Solana (SOL), XRP ETF Might Not Happen: JPMorgan

Paigambar Mohan Raj
Source: VOI

Global financial institution JPMorgan does not believe that the SEC (Securities and Exchange Commission) will approve other crypto ETFs (Exchange Traded Funds), such as Solana (SOL) or Ripple’s XRP.

JPMorgan analyst Nikolaos Panigirtzoglou stated that the decision to approve an Ethereum (ETH) ETF ‘is already stretched given the ambiguity about whether Ethereum should be classified as security or not.’ Panigirtzoglou further added, ‘We don’t think the SEC would go even further by approving Solana or other token ETFs.

Is there no room for a Solana (SOL) spot ETF?

Source – CoinCentral

The JPMorgan analyst believes that the SEC could approve other ETFs if US policymakers accept that cryptocurrencies are not securities. However, there is no such legislation accepting cryptocurrencies as non-securities.

However, other crypto proponents have opposing beliefs in the crypto ETF debate. According to Anthony Scaramucci, founder of SkyBridge Capital, we could get a Solana (SOL) ETF soon. Scaramucci also served as White House Director of Communications from July 21 to July 31, 2017.

Also Read: Solana: Anthony Scaramucci Predicts SOL ETF Next

Brian Kelly, founder of BKCM, also believes that a SOL ETF will make its debut soon. Kelly stated that Bitcoin, Ethereum, and Solana are the big three of this cycle.
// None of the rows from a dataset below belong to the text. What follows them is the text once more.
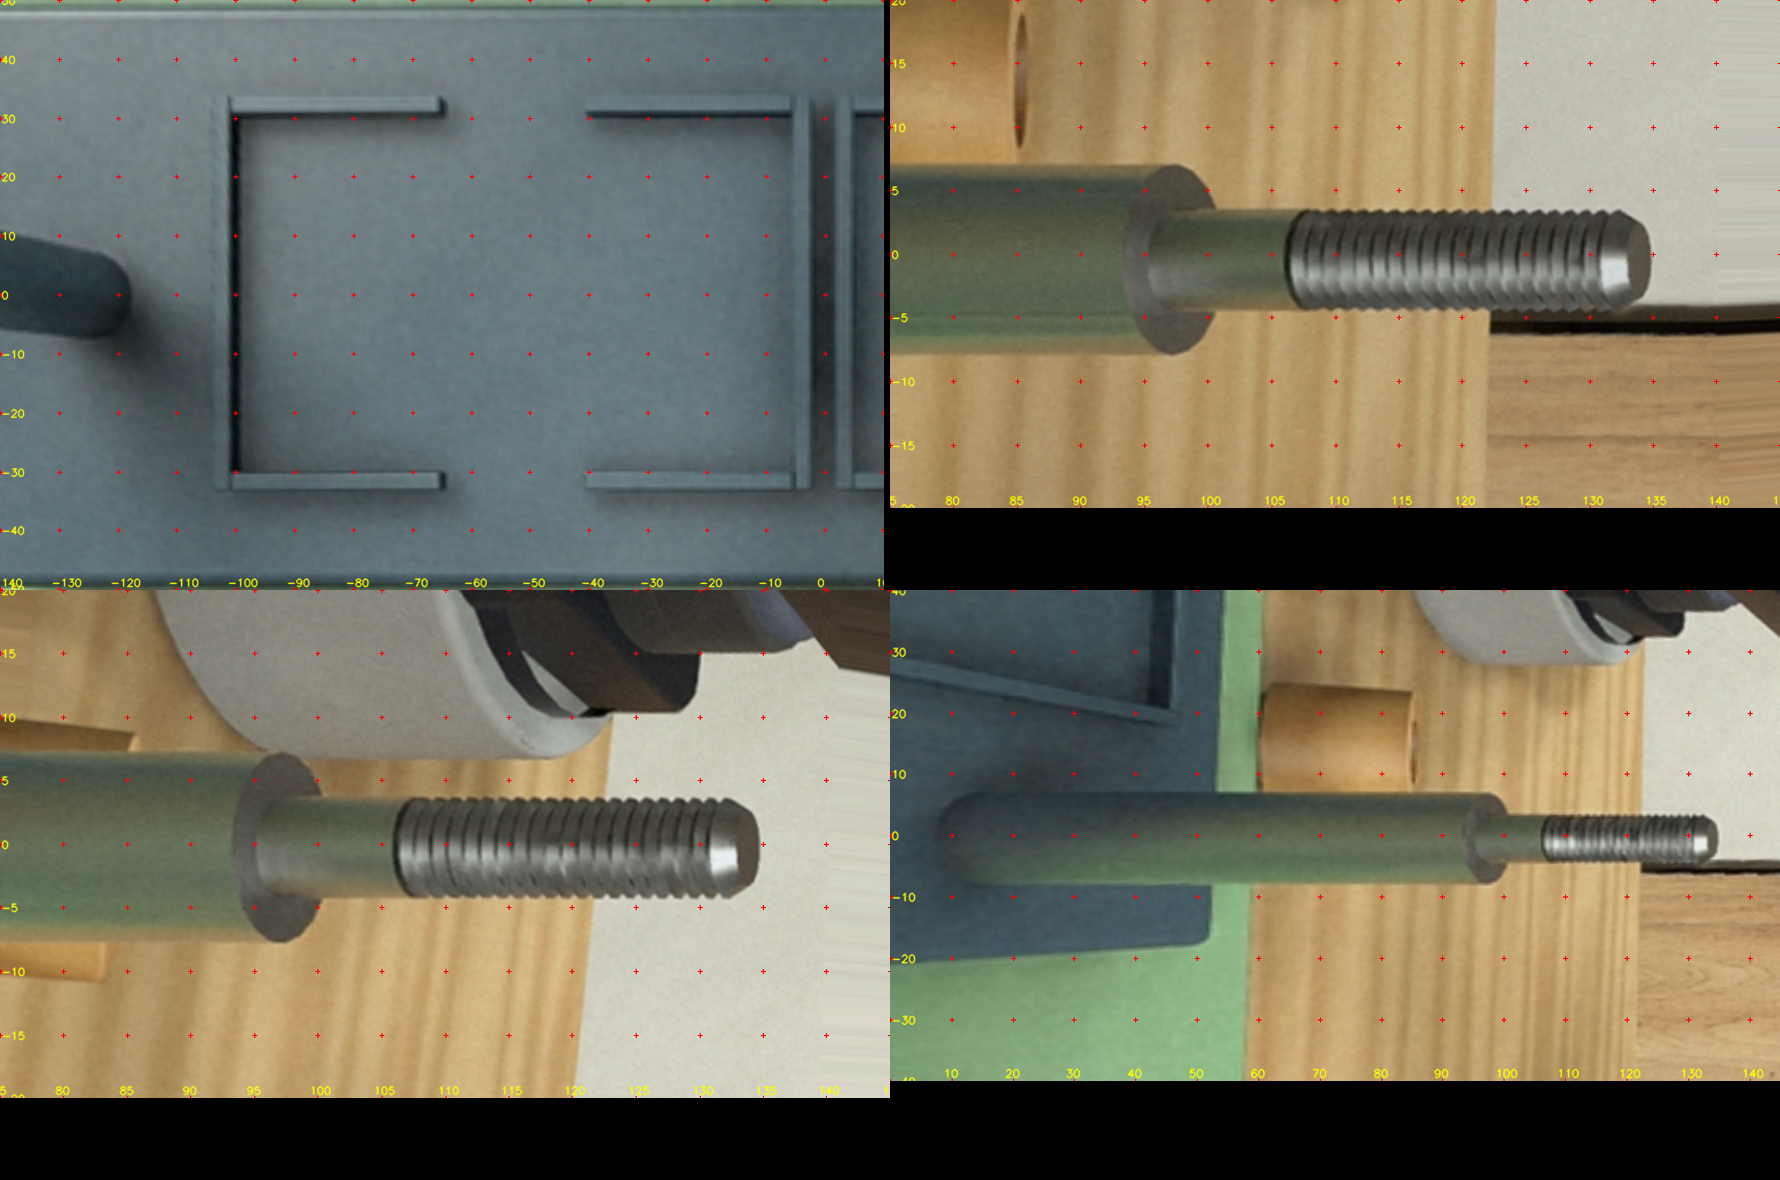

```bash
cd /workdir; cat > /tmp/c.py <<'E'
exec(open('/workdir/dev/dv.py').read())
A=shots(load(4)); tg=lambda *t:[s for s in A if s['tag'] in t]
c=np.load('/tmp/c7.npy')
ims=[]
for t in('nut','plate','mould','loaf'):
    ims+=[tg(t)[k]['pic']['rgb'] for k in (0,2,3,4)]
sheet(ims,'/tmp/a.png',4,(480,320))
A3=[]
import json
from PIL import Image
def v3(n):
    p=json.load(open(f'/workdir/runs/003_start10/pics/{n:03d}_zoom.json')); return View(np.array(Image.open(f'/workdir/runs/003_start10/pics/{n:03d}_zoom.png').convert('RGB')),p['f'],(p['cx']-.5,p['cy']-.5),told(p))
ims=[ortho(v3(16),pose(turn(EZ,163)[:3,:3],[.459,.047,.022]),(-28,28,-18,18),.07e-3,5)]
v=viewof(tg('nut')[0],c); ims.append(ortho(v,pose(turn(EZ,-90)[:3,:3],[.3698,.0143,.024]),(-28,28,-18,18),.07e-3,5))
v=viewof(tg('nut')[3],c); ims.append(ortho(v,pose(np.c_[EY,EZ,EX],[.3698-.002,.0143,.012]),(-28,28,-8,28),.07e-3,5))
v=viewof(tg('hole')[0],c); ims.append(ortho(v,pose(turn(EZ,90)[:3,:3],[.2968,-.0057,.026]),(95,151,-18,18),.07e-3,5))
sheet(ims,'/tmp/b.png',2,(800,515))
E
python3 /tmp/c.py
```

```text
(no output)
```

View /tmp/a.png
Furthermore, Ripple CEO Brad Garlinghouse said that the approval of an Ethereum (ETH) ETF has opened the possibility of other crypto ETFs being approved. Garlinghouse has also hinted at a possible XRP ETF by liking comments about the same on X.

Also Read: Solana vs Ripple’s XRP: Which Will Get an ETF First?

However, there is no official word on additional crypto ETFs by the SEC. Crypto investors had long prayed for a spot ETF in the US. Their prayers were answered earlier this year when the SEC approved 11 spot Bitcoin (BTC) ETFs. Then in May, the SEC approved the Ethereum ETFs, opening the discussion for more crypto ETFs in the future.